Für ein Einfamilienhaus sind 2 Fasern Standard – eine aktive plus eine Reservefaser. Bei gehobenen Anforderungen oder Home-Office empfehlen sich 4 Fasern für zusätzliche Dienste und doppelte Redundanz.
Welche Reservekapazität sollte eingeplant werden?
Experten empfehlen mindestens 30-50% Reservekapazität über dem Erstbedarf. Bei 30-jähriger Nutzungsdauer sollte die Reserve sogar bei 100% liegen, um Technologiesprünge abzudecken.
Wie berechne ich die Faserkapazität für ein Neubaugebiet?
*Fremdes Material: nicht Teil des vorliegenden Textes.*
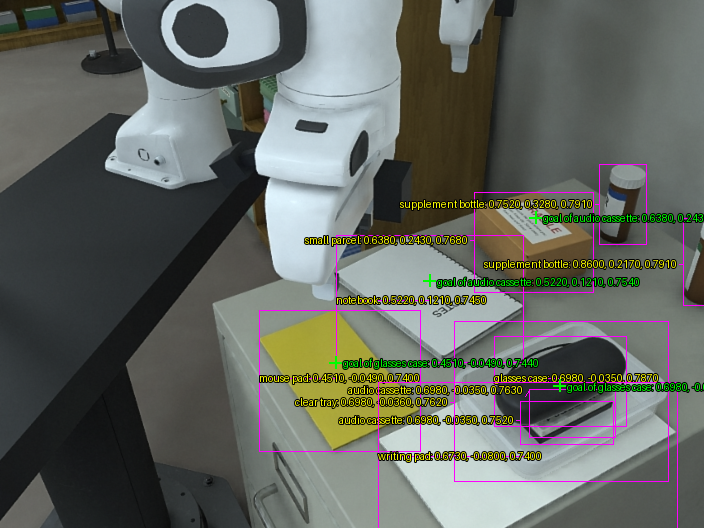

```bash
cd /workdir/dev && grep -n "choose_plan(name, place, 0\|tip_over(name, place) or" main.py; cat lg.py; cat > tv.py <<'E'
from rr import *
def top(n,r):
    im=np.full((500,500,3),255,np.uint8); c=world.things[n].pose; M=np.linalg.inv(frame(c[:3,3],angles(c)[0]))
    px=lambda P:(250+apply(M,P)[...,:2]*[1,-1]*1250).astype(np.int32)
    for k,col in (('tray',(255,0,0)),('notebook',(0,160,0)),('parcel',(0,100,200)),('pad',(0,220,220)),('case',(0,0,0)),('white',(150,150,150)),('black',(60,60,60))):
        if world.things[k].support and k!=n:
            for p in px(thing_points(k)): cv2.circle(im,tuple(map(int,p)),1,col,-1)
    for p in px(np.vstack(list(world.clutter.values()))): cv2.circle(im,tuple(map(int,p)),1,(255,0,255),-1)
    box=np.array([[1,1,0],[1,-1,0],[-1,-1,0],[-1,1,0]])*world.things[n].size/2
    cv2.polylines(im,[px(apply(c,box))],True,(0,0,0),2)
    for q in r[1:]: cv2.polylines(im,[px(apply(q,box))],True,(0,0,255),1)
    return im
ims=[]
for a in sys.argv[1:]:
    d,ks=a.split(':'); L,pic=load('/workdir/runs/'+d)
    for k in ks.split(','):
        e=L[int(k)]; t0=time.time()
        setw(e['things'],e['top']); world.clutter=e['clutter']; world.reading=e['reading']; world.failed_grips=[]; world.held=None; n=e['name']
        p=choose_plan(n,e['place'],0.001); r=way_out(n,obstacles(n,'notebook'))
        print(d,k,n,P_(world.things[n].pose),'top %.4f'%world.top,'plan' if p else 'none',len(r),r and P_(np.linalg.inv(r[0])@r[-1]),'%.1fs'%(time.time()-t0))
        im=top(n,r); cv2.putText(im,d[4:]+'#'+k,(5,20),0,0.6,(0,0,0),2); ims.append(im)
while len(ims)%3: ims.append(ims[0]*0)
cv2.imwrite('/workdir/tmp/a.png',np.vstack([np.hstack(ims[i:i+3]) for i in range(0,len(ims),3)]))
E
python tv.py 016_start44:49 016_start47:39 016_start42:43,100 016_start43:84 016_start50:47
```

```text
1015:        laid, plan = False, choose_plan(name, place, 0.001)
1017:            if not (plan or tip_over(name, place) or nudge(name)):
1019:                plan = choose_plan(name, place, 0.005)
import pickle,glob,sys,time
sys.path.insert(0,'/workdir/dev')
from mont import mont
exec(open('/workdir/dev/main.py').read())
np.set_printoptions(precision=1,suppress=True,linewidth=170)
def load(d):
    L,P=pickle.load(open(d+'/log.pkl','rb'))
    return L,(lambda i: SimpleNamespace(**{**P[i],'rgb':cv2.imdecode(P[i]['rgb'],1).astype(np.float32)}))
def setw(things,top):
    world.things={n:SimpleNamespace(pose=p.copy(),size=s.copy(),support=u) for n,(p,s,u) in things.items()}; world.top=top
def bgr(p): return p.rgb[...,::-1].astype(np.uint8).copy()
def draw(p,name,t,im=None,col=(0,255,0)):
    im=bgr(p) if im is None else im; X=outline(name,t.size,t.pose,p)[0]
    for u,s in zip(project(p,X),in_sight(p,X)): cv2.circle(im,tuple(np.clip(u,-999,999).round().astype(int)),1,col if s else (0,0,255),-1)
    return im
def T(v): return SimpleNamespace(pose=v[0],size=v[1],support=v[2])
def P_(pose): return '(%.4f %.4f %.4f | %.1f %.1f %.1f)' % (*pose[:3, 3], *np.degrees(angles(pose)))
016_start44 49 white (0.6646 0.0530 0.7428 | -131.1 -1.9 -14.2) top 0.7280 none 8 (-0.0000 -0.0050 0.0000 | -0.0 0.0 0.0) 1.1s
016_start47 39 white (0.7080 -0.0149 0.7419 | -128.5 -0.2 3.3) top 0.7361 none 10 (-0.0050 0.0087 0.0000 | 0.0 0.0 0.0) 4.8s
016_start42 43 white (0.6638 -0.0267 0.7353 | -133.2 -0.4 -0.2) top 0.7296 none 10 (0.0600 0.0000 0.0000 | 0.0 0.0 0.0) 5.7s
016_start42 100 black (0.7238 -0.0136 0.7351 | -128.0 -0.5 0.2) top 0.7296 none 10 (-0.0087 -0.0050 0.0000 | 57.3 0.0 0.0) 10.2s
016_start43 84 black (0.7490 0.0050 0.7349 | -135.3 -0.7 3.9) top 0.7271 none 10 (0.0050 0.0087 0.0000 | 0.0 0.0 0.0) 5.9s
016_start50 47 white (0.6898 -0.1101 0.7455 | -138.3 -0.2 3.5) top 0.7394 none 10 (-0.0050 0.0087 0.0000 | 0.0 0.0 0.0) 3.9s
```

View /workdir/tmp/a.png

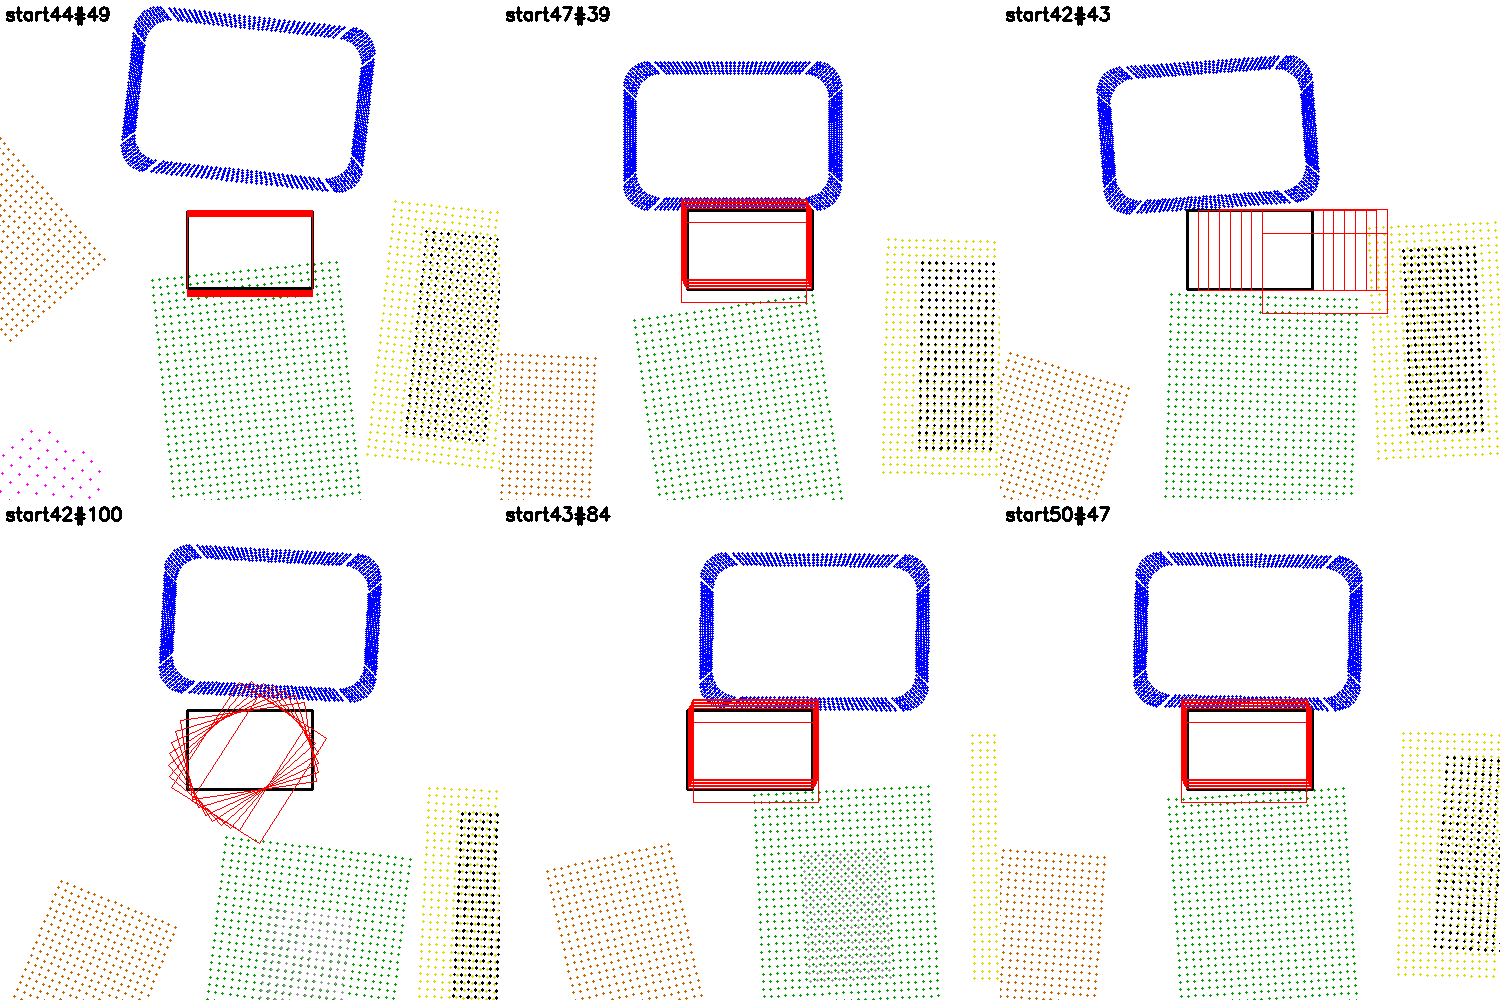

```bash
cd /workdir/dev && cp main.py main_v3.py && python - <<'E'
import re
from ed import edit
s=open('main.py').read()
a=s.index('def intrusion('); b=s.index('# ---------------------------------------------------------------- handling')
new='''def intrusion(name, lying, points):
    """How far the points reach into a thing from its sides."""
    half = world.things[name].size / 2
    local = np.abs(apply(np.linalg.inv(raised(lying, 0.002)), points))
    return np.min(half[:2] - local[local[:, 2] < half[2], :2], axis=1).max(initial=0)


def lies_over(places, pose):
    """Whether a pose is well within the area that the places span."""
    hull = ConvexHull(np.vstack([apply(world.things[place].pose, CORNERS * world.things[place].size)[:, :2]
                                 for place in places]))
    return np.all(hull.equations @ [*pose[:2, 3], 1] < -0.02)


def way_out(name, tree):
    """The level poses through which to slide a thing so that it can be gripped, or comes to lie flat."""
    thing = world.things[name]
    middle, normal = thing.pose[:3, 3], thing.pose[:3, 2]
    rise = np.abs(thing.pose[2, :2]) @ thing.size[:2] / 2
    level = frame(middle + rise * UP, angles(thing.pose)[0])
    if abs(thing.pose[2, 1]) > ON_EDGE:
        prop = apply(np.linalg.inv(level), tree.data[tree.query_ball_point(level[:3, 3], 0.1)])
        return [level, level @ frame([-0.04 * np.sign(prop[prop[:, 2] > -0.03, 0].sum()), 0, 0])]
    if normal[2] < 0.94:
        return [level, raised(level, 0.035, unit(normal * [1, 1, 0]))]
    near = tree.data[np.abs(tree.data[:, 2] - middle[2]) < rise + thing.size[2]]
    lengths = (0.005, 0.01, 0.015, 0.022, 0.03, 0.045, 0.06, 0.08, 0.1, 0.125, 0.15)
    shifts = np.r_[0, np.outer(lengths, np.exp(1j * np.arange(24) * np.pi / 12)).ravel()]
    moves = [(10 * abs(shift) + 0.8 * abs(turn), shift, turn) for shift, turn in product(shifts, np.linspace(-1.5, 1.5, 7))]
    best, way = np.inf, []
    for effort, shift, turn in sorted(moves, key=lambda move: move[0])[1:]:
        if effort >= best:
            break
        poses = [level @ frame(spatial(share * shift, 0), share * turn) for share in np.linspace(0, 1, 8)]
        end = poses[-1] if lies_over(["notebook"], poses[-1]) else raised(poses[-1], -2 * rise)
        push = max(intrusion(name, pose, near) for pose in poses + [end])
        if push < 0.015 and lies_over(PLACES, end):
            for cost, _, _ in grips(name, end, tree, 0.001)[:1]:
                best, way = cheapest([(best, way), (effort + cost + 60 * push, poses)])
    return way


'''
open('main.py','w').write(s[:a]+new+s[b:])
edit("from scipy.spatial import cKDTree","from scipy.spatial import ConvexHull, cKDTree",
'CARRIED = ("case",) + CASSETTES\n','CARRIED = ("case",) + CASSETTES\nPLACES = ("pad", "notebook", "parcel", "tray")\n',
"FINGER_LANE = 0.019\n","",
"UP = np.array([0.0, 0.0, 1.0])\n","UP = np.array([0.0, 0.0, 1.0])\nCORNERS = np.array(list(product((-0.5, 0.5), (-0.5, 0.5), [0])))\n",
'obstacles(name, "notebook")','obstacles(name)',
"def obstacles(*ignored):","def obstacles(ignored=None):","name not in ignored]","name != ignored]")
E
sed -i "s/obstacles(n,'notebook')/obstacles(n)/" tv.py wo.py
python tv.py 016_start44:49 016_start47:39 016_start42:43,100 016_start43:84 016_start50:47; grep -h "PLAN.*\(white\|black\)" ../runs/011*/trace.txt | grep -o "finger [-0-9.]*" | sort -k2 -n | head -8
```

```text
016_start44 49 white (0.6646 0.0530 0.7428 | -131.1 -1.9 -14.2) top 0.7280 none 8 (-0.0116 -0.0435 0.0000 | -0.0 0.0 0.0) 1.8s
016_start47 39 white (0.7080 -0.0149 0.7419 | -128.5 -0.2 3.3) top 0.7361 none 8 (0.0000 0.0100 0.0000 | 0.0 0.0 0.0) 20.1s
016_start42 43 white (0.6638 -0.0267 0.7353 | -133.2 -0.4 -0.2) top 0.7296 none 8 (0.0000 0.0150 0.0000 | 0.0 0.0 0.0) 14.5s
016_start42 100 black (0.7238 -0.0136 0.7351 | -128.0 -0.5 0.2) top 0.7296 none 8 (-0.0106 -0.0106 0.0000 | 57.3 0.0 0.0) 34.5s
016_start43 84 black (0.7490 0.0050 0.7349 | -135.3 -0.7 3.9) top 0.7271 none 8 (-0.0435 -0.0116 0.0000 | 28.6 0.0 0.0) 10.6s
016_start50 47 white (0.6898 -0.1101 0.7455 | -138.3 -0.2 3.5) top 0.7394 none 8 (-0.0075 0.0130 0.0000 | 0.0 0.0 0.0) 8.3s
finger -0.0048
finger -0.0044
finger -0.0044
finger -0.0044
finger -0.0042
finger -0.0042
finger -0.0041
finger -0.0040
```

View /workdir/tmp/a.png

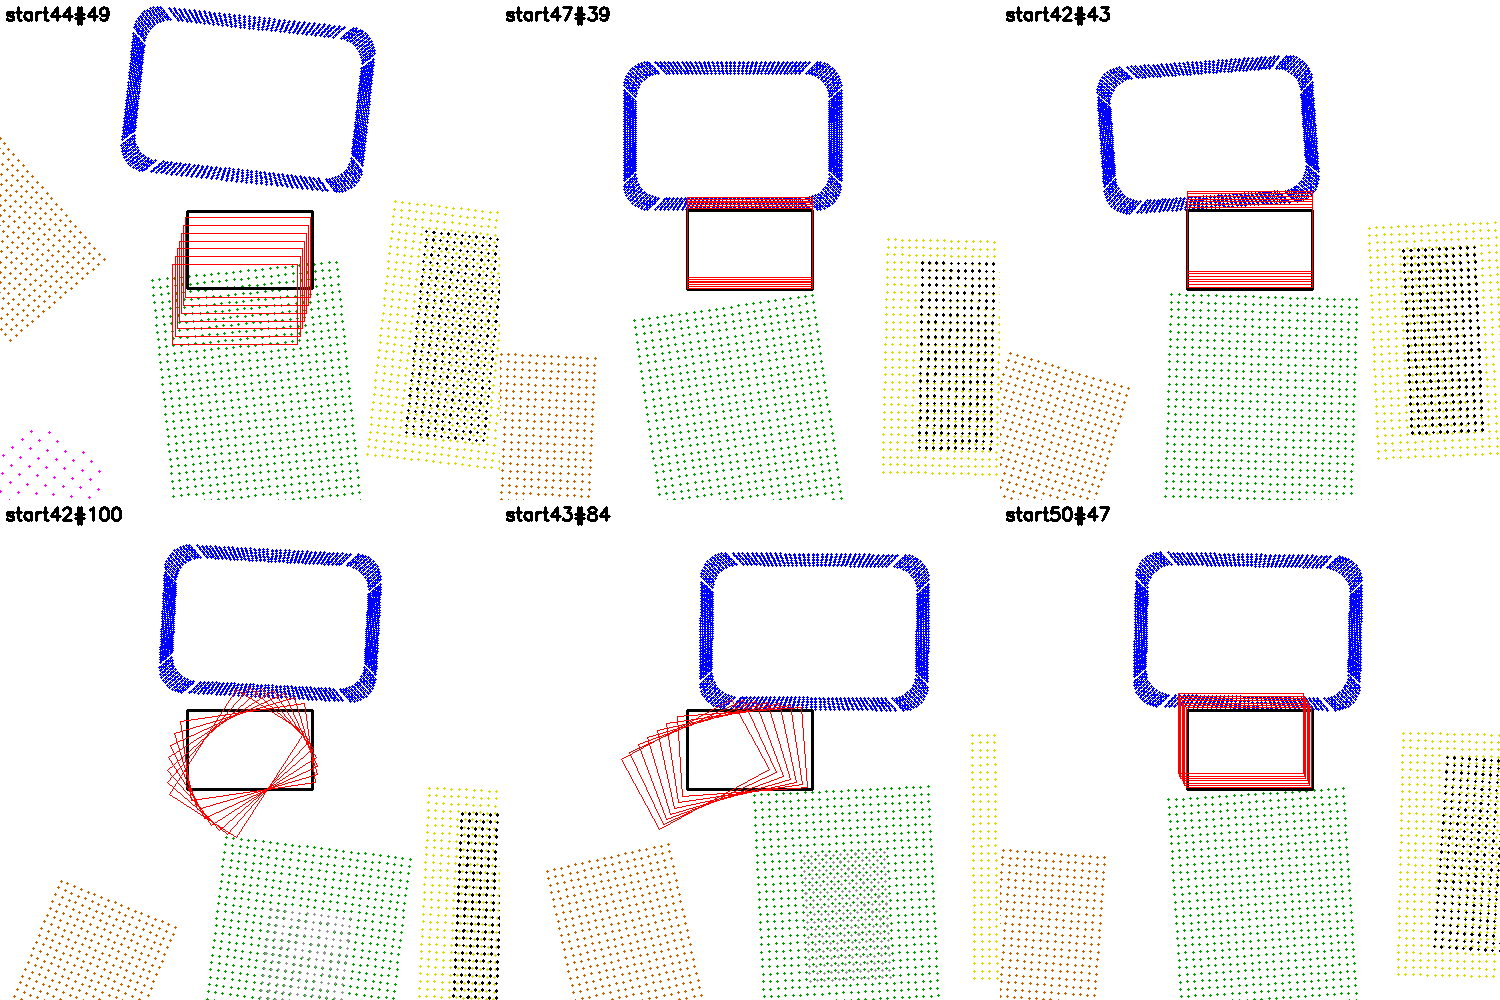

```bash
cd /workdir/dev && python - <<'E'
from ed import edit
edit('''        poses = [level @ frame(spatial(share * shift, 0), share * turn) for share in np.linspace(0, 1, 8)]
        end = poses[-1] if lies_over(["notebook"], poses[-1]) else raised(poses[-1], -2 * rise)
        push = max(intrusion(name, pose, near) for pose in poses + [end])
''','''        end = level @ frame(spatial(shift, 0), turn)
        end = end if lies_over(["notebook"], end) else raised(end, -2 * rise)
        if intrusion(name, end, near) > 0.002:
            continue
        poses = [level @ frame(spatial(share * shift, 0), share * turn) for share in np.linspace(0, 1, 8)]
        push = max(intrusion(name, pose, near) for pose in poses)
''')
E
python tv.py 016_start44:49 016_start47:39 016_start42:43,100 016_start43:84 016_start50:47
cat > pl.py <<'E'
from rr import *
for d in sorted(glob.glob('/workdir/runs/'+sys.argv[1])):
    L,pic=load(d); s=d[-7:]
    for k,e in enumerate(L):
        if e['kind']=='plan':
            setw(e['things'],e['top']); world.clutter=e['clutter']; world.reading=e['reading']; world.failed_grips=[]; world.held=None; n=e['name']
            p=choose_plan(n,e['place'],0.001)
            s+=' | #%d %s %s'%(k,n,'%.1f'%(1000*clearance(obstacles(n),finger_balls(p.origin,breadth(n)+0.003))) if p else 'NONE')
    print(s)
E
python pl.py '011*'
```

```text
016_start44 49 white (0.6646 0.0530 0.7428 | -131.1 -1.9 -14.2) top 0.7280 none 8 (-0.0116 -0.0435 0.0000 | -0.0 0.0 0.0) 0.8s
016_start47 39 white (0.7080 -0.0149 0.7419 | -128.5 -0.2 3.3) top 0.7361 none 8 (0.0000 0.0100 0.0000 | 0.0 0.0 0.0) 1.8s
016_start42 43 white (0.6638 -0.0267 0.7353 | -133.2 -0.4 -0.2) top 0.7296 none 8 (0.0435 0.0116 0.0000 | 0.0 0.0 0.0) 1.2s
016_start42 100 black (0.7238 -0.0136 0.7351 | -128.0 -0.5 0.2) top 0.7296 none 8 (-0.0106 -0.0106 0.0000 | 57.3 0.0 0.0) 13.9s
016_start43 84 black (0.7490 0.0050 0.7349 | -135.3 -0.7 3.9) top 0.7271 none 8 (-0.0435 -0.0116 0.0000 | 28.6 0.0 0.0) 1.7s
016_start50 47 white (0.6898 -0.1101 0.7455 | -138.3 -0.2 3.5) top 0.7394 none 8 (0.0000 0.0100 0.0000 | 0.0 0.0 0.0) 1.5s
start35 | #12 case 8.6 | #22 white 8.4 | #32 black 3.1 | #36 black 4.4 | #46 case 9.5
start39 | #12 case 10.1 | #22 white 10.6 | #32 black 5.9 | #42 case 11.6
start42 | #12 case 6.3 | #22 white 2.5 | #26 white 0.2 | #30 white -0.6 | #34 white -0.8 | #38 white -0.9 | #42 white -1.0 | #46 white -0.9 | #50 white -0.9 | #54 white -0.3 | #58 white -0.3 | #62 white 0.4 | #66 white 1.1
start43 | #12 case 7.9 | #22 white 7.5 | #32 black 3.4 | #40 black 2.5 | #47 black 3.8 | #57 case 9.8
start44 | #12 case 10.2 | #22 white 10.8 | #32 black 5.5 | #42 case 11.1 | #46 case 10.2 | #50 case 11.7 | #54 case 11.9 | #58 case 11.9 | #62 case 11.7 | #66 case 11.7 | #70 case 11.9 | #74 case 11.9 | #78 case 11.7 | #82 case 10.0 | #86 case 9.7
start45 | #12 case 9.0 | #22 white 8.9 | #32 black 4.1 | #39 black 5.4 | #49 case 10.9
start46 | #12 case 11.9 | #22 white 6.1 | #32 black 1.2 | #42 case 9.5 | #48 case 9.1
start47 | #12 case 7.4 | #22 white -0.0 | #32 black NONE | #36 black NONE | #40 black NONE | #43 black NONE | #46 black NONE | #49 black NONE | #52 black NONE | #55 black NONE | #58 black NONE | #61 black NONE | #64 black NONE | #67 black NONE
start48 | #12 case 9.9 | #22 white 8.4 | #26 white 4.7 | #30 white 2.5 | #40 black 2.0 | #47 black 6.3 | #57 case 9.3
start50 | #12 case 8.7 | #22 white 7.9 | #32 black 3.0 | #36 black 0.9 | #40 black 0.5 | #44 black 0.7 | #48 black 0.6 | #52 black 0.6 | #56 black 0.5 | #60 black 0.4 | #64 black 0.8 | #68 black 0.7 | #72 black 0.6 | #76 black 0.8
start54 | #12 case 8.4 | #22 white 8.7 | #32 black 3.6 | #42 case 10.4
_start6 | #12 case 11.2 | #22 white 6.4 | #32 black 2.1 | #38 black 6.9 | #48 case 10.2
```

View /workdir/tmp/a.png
Multiplizieren Sie die Anzahl der Wohneinheiten mit 3 Fasern (Durchschnittswert), addieren Sie 40% Reserve und runden Sie auf die nächste Standardkabelgröße (12, 24, 48, 96, 144, 288 Fasern) auf.
Was ist der Unterschied zwischen PON und P2P bei der Faserplanung?
P2P benötigt eine dedizierte Faser pro Haushalt vom Hauptverteiler, PON teilt eine Faser über Splitter auf bis zu 64 Haushalte. PON spart Fasern im Backbone, P2P bietet mehr Bandbreite und Flexibilität.
Können bestehende Leerrohre für FTTH genutzt werden?
Ja, vorhandene Leerrohre mit mindestens 40mm Durchmesser eignen sich für FTTH-Kabel. Mikrorohrsysteme ermöglichen sogar die Nutzung von 7mm Mikroröhrchen für bis zu 96 Fasern.
Wie lange hält eine Glasfaserverkabelung?
Glasfaserkabel haben eine Lebensdauer von über 30 Jahren. Die Steckverbindungen sollten nach 20 Jahren geprüft und gegebenenfalls erneuert werden. Moderne Spleißverbindungen halten praktisch unbegrenzt.
Fazit: Richtig dimensionierte Faserkapazität sichert Zukunft
Die sorgfältige Faserkapazität berechnen und FTTH Planung mit durchschnittlich 2-4 Fasern pro Haushalt bildet das Fundament erfolgreicher Glasfaserprojekte. Stadtwerke und Planer, die heute großzügig dimensionieren und auf modulare Systeme setzen, vermeiden teure Nachrüstungen und sichern sich Wettbewerbsvorteile im dynamischen Breitbandmarkt.
Mit der richtigen Kombination aus präziser Bedarfsanalyse, zukunftsorientierter Reserveplanung und hochwertiger Systemtechnik entstehen nachhaltige FTTH-Netze, die den steigenden Bandbreitenanforderungen der nächsten Jahrzehnte gewachsen sind. Die Investition in qualitativ hochwertige, modulare Spleißsysteme mit langer Garantiezeit zahlt sich durch niedrige Betriebskosten und hohe Verfügbarkeit aus.